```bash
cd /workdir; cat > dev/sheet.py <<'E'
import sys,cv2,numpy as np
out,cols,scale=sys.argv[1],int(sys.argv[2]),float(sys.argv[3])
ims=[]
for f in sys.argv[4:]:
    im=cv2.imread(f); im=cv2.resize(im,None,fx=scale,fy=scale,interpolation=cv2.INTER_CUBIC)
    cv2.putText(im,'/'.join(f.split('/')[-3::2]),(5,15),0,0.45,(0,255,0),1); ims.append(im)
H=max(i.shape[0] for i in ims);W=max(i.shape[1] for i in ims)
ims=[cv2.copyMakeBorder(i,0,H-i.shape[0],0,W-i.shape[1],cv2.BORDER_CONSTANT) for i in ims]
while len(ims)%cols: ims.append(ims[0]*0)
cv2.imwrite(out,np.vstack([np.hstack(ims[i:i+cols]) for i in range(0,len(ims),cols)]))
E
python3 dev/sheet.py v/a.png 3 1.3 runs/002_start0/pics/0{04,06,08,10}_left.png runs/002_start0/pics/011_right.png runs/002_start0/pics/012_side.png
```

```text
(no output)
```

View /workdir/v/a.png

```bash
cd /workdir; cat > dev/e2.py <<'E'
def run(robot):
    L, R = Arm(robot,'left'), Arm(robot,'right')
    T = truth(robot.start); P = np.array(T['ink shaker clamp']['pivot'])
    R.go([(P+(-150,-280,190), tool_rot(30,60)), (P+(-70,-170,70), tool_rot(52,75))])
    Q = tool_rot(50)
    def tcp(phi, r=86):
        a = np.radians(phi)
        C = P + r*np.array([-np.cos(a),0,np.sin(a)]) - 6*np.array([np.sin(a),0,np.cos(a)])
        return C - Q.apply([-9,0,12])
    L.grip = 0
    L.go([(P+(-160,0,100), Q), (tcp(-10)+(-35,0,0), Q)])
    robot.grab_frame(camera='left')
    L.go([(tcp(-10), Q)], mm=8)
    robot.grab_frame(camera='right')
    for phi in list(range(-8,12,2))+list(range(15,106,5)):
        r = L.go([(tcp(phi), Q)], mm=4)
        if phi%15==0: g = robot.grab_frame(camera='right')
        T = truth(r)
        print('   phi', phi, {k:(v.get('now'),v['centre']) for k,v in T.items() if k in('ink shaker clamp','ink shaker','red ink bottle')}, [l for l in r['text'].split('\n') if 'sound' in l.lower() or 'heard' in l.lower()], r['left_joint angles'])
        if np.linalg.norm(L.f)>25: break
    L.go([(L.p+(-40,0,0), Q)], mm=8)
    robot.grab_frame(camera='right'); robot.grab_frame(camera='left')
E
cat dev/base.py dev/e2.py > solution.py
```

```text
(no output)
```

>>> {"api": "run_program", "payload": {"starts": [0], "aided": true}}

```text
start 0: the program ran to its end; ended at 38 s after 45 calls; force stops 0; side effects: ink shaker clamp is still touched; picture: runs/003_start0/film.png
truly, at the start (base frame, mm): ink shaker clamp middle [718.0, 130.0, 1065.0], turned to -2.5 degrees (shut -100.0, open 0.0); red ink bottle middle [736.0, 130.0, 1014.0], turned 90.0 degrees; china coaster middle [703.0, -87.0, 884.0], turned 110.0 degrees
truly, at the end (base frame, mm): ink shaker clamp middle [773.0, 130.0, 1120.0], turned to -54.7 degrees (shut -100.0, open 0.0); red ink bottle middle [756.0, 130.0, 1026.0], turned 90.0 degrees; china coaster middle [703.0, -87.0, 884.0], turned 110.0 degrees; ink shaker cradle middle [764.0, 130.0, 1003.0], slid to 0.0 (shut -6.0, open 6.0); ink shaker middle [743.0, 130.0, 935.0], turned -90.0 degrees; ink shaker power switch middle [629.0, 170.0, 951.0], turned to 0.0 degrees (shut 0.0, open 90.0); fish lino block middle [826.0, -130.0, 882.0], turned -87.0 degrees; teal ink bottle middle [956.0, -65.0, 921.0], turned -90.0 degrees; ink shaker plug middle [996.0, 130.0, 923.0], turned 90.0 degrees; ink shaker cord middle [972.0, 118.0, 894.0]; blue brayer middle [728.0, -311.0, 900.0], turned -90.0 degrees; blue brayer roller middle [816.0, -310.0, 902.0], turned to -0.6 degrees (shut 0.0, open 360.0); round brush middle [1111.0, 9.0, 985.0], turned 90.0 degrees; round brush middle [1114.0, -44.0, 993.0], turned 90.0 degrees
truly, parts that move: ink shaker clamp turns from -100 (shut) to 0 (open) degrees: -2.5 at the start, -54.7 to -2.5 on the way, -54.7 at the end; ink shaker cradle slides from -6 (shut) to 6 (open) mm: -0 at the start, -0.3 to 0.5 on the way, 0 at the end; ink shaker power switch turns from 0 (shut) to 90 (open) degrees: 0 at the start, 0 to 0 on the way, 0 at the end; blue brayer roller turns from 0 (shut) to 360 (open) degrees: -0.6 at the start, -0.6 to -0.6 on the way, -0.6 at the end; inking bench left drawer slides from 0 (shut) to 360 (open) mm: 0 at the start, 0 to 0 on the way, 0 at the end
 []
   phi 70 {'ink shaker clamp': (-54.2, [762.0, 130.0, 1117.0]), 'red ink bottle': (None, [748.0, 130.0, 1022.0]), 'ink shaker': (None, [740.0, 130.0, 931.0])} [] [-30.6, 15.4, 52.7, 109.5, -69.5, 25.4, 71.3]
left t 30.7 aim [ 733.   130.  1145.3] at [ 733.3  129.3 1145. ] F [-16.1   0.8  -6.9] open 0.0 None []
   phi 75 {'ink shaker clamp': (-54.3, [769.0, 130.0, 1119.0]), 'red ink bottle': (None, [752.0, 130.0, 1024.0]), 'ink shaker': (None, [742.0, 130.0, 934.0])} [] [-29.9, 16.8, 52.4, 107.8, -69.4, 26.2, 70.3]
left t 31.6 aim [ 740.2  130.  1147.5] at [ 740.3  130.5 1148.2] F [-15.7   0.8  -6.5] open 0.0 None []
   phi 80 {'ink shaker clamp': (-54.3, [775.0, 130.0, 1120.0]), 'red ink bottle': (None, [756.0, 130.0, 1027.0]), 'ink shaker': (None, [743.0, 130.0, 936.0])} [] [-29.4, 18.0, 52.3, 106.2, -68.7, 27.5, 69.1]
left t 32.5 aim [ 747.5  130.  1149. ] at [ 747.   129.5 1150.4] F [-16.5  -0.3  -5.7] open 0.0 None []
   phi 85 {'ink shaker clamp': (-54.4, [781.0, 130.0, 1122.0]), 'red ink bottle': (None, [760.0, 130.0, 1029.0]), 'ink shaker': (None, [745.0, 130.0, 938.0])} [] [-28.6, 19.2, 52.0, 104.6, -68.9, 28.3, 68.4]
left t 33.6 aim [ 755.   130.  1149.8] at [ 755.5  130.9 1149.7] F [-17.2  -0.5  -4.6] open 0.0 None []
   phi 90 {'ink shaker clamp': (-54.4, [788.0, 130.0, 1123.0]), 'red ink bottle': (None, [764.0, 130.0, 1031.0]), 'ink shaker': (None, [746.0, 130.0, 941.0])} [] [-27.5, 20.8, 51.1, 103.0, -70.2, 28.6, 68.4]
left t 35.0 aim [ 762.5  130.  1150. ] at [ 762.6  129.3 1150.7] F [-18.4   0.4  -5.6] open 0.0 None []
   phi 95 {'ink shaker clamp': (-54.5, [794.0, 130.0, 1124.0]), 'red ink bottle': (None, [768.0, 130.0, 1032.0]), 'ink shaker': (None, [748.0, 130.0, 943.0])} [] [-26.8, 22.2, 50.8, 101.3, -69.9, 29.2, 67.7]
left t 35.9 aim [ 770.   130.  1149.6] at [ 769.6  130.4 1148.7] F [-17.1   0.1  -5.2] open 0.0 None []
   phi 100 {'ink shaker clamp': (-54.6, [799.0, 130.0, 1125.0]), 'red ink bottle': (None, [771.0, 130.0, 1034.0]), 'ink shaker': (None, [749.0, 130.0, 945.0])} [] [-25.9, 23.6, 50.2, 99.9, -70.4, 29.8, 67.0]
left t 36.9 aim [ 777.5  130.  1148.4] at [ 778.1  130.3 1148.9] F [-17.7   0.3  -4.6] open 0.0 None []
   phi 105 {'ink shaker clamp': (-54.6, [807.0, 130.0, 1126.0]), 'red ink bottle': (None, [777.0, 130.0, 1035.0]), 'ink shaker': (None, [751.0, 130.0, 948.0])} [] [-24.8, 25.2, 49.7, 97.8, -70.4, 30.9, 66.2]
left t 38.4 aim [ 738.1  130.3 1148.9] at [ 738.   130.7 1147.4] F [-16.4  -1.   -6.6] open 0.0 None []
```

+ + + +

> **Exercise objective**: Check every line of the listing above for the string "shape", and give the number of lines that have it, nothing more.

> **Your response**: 2